Yan Qingli la regarda avec surprise.
Qiu Lanxi a demandé : « Votre Altesse pense-t-elle que j'ai tort ? »
Yan Qingli secoua la tête, lui caressa les cheveux et dit : « C'est bien que tu penses comme ça. »
Qiu Lanxi pensait que si elle n'avait pas eu un bon état d'esprit, elle serait tombée en dépression depuis longtemps.
Après tout, quoi qu'ils disent, ils partaient au moins d'un principe : elle était belle.
De plus, à cette époque, on préfère utiliser des allusions classiques pour proférer des injures plutôt qu'un langage vulgaire ; ainsi, même si Qiu Lanxi l'entendait en face, elle n'en serait pas gênée.
Voyant qu'elle ne semblait pas s'en préoccuper, Yan Qingli poussa un soupir de soulagement.

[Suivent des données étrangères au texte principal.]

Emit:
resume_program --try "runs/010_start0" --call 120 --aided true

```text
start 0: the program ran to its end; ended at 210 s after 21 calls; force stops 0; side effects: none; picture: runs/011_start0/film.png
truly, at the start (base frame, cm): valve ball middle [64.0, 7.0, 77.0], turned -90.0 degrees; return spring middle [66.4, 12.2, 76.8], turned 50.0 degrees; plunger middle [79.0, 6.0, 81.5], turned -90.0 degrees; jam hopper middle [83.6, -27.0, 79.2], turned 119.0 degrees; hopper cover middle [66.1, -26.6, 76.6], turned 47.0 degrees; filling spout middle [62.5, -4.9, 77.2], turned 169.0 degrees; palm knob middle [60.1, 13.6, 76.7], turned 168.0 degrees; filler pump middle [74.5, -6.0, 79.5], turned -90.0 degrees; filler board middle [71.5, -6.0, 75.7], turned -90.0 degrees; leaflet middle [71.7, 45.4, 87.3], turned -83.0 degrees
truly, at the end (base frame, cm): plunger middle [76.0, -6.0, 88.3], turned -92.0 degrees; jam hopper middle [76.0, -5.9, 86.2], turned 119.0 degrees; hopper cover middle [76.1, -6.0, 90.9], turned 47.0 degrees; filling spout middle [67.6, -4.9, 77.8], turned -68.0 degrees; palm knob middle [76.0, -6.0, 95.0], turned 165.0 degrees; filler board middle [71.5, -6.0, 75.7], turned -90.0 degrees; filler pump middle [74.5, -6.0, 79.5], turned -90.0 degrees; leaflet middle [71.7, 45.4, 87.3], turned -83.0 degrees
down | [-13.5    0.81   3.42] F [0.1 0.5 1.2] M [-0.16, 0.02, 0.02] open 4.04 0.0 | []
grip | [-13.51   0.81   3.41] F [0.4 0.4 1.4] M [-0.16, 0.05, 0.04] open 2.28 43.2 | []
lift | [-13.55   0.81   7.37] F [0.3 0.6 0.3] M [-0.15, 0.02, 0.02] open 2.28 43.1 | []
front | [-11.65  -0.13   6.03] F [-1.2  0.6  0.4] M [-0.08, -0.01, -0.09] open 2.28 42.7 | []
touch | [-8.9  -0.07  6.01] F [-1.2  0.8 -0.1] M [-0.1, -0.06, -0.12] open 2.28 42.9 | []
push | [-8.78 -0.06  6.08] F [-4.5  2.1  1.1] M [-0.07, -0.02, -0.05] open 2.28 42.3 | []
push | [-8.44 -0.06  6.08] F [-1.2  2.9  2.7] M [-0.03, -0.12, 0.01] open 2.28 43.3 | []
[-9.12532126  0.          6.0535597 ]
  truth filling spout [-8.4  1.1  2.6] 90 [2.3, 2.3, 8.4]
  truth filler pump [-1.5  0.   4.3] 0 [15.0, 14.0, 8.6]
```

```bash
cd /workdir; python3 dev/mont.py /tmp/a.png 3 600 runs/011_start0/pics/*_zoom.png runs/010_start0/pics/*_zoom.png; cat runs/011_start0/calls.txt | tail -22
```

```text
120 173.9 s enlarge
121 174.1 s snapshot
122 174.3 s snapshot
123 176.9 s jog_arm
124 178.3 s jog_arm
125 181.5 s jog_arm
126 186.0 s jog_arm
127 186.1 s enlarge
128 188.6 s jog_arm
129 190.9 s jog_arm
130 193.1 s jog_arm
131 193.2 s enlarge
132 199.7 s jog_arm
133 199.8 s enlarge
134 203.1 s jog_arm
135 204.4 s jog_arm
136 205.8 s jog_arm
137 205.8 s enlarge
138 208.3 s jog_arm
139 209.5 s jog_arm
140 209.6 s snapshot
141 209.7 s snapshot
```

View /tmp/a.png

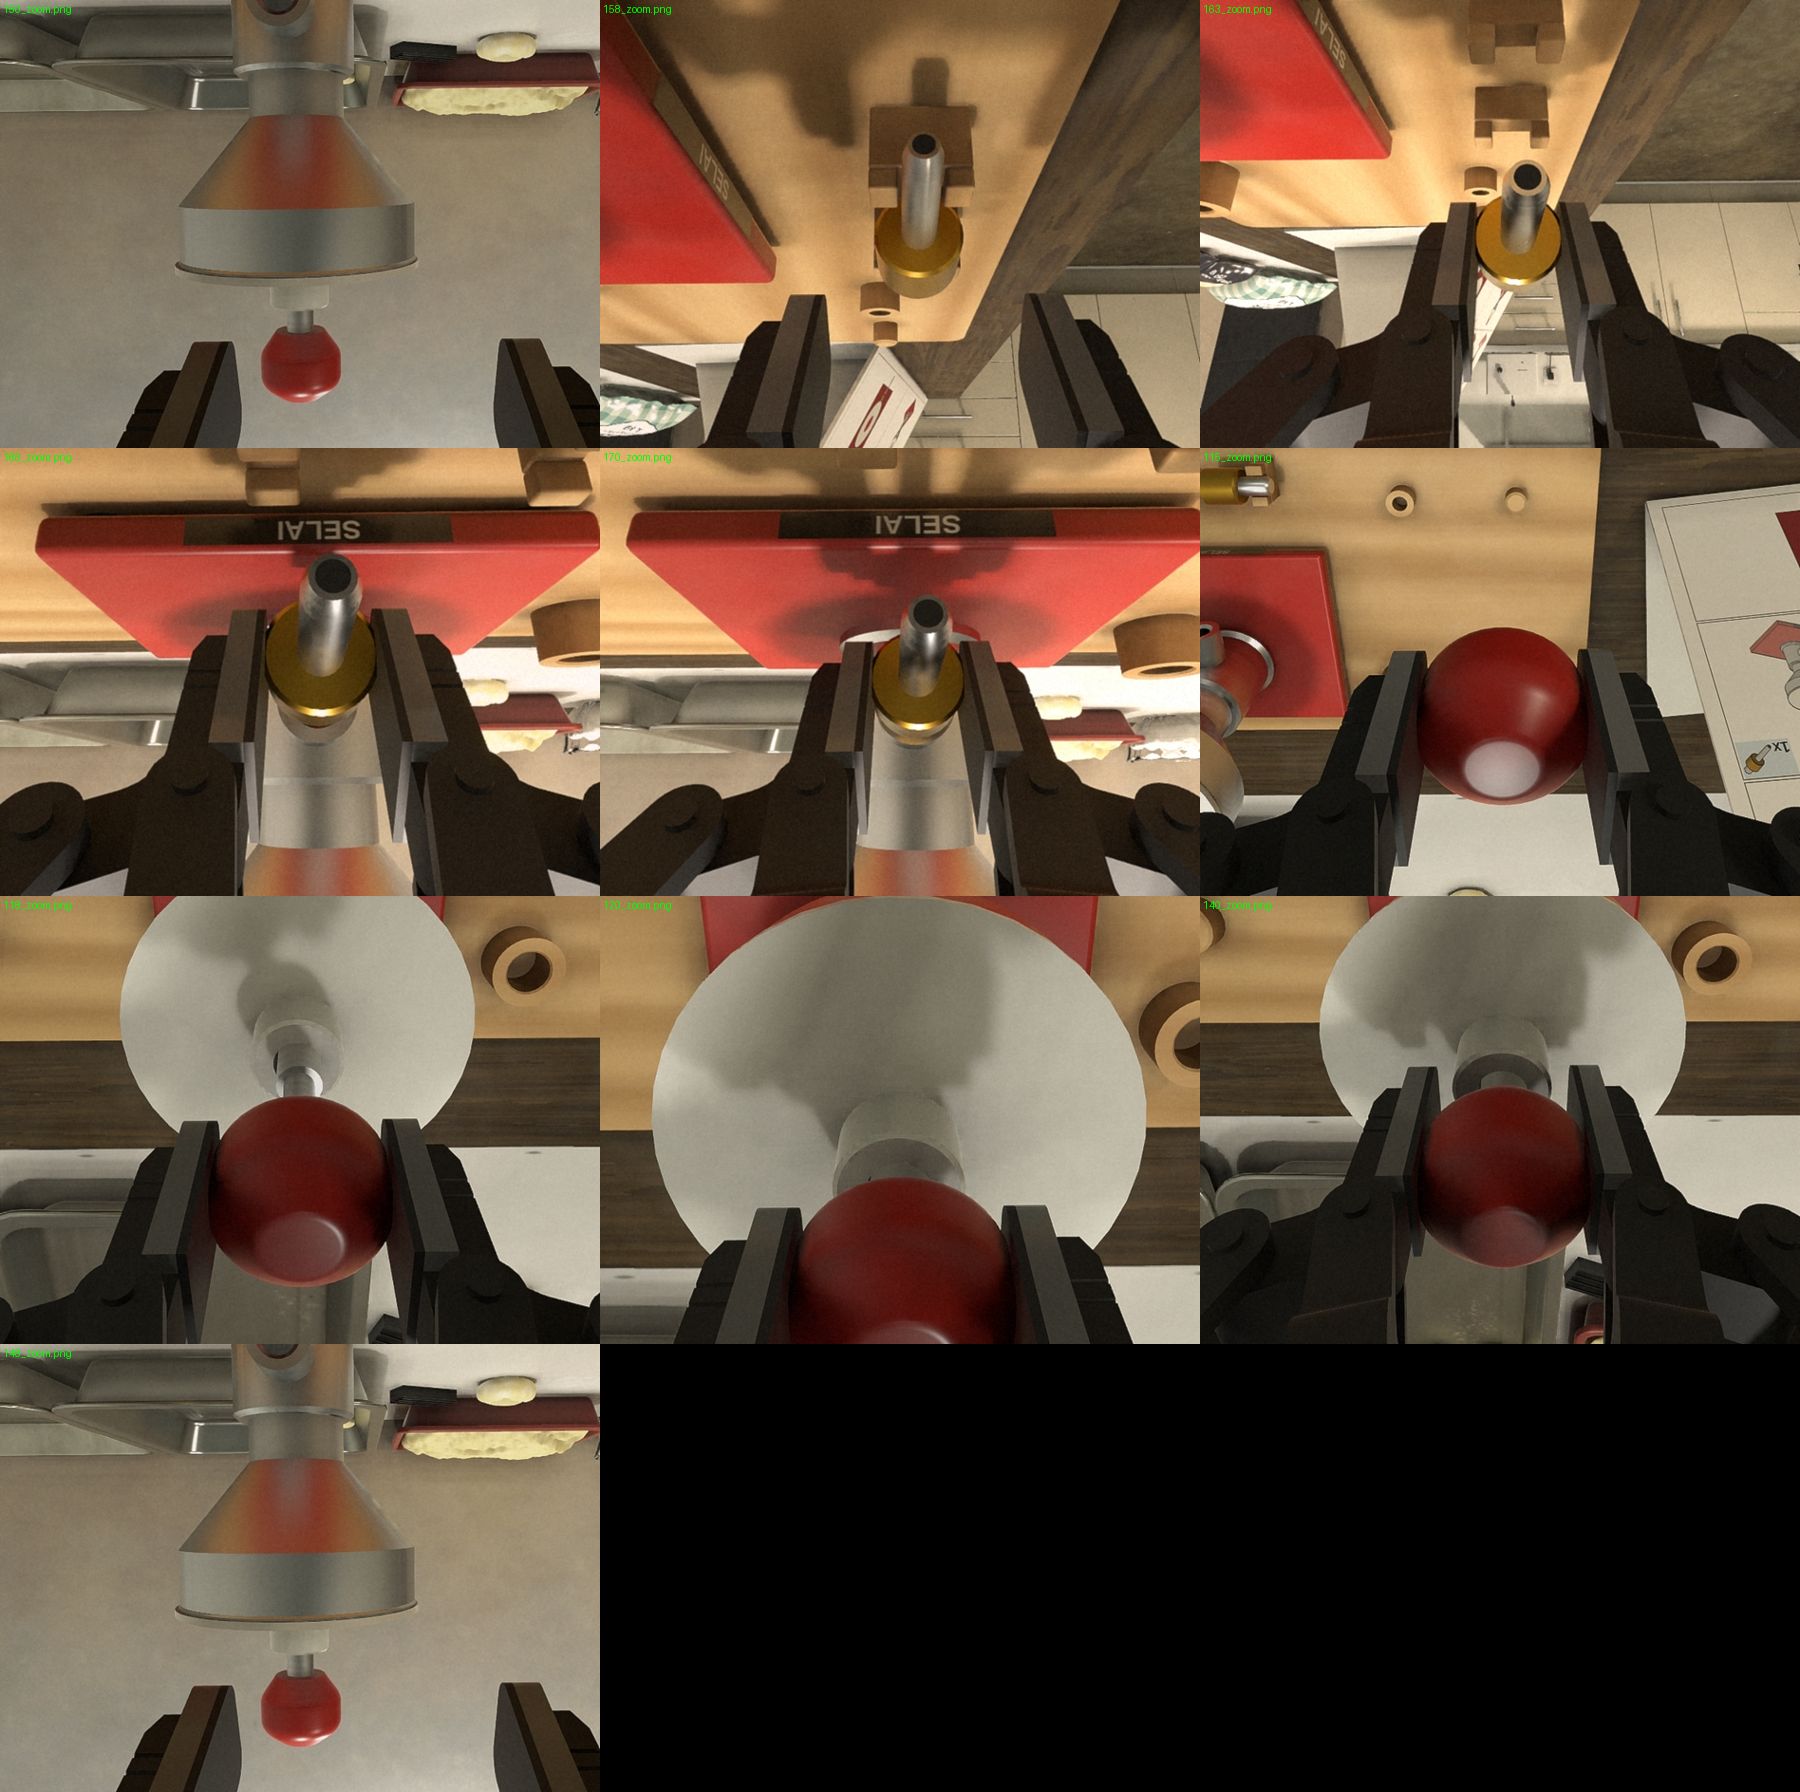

Elle éprouvait un léger sentiment de culpabilité, même si elle savait que l'attention du public se porterait inévitablement sur son aveuglement par la luxure, et que Qiu Lanxi ne serait mentionnée qu'en passant. Mais elle finirait bien par être mentionnée elle aussi.
Yan Qingli savait pertinemment que tout le monde ne pouvait pas être aussi ouvert d'esprit qu'elle, et le monde ne manquait jamais de personnes qui périssaient à cause de rumeurs et de commérages.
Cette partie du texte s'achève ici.